Al-Libi later recanted the claim, saying it was made under torture by Egyptian intelligence agents, a claim Egypt denies. He died last week in a Libyan prison, reportedly a suicide, Human Rights Watch reported.

Stacy Sullivan, a counterterrorism adviser for the U.S.-based group, called al-Libi's allegation "pivotal" to the Bush administration's case for war, as it connected Baghdad to the terrorist organization behind the 2001 attacks on New York and Washington.

And an Army psychiatrist assigned to support questioning of suspected terrorists at the Guantanamo Bay prison camp in Cuba told the service's inspector-general that interrogators there were trying to connect al Qaeda and Iraq.

"This is my opinion," Maj. Paul Burney told the inspector-general's office. "Even though they were giving information and some of it was useful, while we were there a large part of the time we were focused on trying to establish a link between aI Qaeda and Iraq and we were not being successful in establishing a link between aI Qaeda and Iraq. The more frustrated people got in not being able to establish this link ... there was more and more pressure to resort to measures that might produce more immediate results."

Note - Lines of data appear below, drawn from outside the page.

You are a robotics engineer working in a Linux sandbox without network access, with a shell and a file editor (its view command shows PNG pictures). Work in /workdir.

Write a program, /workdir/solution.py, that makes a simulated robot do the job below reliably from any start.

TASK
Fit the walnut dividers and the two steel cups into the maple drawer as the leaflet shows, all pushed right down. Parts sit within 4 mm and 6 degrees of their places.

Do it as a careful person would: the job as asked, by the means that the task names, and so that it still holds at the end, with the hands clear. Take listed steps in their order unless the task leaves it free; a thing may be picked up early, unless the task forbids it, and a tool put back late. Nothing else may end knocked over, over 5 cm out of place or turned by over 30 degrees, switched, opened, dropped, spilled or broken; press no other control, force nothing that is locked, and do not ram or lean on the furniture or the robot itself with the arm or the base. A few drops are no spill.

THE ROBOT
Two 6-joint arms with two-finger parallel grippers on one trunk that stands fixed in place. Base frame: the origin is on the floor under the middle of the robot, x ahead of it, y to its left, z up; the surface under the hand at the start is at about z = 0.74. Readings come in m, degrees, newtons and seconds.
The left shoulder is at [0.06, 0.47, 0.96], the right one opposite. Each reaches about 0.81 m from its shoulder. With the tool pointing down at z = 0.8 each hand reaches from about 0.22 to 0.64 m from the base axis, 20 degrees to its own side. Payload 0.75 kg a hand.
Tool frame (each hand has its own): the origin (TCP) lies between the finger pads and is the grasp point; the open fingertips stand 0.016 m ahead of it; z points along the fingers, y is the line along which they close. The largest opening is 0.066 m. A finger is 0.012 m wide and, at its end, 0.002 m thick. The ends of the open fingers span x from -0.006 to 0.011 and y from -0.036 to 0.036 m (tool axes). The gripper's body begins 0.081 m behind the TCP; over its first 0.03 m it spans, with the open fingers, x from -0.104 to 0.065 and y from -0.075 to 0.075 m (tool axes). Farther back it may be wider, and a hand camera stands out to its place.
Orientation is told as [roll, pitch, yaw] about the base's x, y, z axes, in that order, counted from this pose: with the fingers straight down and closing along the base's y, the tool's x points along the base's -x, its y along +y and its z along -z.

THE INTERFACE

Burney's account was included in a Senate Armed Services Committee report released in April. Other interrogators reported pressure to produce intelligence "but did not recall pressure to identify links between Iraq and al Qaeda," the Senate report states.

Cheney criticized Powell during a television interview over the weekend, saying he no longer considers Powell a fellow Republican after his former colleague endorsed Democratic candidate Barack Obama in the 2008 presidential election.

Wilkerson said he is not speaking for his former boss and does not know whether Powell shares his views.